В ночь на восемнадцатое, хотя смысла в том никакого не было, в него закачали 300 мешков кислорода, их привозили на грузовике, мы, выстроившись конвейером, передавали по лестнице в спальню. Крючков с горя напился, не могли его добудиться. Чекисты на кухне чего-то объелись, так что прошиб понос и начальника их, и жену его. Испугались, уж не холера ли, разразилась паника, пришлось мне призвать их к порядку. Чекисты поджали хвосты и вернулись к службе.
Восемнадцатого утром поставили клизму. Он жил еще полтора часа, но был как бы уже не живой. Бушевала гроза, но он не слышал. Скончался в кресле, перестал дышать. Было это в одиннадцать.
Врачи тут же бросились к телу, вскрытие производили в спальне, на письменном столе. Я ушла, до мертвого мне дела не было. На Крючкова было жалко смотреть. Он остался. Мозг бросили в ведро, и Крючков отвез его в Институт мозга. Он рассказывал, что вскрытие проводили радостно, с облегчением, и ликовали, когда обнаружили, что оба легких и бронхи целиком заизвестковались, чем он дышал в последние годы – непонятно. А что ликовали, вовсе не удивительно, ведь результаты вскрытия ограждали их от возможных обвинений – так они тогда думали. Сердце было совершенно здоровым, говорили врачи, хотя нагрузки ему приходилось выдерживать сумасшедшие, пульс был то шестьдесят ударов в минуту, то сто шестьдесят, но сердце могло бы служить еще тридцать лет. Если бы не чахотка. Крючков говорил: не лечи его столько врачей, то остался бы жив. Он по-своему тоже его любил.

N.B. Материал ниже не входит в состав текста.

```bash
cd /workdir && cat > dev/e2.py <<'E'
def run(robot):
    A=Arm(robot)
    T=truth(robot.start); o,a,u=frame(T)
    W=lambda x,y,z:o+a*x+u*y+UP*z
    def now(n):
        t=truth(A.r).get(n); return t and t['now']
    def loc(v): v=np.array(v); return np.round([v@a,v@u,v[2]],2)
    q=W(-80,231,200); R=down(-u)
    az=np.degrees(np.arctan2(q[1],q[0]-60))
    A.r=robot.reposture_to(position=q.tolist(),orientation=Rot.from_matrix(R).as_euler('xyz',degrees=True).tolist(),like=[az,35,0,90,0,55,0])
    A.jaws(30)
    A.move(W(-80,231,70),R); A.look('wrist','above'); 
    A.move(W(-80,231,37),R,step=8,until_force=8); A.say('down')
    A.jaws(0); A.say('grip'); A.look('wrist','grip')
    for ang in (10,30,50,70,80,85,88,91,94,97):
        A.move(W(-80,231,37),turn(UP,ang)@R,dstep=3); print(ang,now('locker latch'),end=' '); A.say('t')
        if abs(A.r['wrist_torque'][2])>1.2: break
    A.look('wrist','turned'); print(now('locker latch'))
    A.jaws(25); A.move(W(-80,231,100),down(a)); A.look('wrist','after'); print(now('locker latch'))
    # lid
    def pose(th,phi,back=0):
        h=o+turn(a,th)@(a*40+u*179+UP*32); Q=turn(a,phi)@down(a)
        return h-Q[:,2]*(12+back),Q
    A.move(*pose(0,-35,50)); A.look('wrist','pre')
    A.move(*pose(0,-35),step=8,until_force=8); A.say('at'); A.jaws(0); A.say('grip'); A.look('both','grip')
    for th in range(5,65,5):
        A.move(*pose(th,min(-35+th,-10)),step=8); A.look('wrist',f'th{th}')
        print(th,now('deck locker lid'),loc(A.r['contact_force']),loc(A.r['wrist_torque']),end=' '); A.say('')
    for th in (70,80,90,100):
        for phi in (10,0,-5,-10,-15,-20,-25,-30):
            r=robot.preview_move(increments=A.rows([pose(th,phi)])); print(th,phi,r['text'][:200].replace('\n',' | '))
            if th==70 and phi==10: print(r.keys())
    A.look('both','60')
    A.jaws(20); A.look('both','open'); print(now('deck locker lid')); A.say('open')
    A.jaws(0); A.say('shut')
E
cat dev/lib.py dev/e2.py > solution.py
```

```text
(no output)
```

По словам докторов, плевра у него приросла, и когда ее отдирали, она рассыпалась. Так вот почему, когда я переворачивала его в постели, он всегда стонал. Сперанский сказал, что за последние десять лет он мог умереть в любой момент. Как раз за то время, когда я за ним ухаживала.
Марии Федоровне разрешили войти, когда тело уже зашили; раньше, к живому, ее не допускали. Выглядела она ужасно, целый год проболела. Когда Алексей однажды спросил меня, как ей живется, я сказала – хворает. Алексей только молча кивнул. Я думаю, обижался он, что она у него не бывает.
Как-то давно я поинтересовалась, почему они разошлись. Он сказал: два медведя в одной берлоге не уживаются.
Когда Катерина Павловна увидала, что Мария Федоровна вошла в комнату Алексея, то завизжала: гони ее, гони вон! Я сказала, что этого я не сделаю.
Мура попросила Катерину Павловну передать завещание, которое она написала сама, а Алексей только подписал, на одобрение Сталину. Я видела, как Катерина Павловна положила его в конверт и запечатала. А когда прах замуровывали в Кремлевскую стену, она подошла к Сталину и протянула ему конверт. Сталин от нее отмахнулся, и завещание она отдала Ворошилову. Уж не знаю, кто там его одобрил в конце концов, если его вообще одобрили.
Еще вечером накануне похорон Катерина Павловна звонила Сталину и просила, нельзя ли половину праха захоронить в стене, а другую пусть отдадут ей. Сталин ей не ответил и бросил трубку.
В последние две недели для Алексея печатали специальные номера “Правды” и “Известий”, потому что в неспециальных ежедневно печатались бюллетени о состоянии здоровья Горького. В его экземплярах таких бюллетеней не было. Возможно, было бы лучше, если бы он получал обычные номера – был бы повод повеселиться.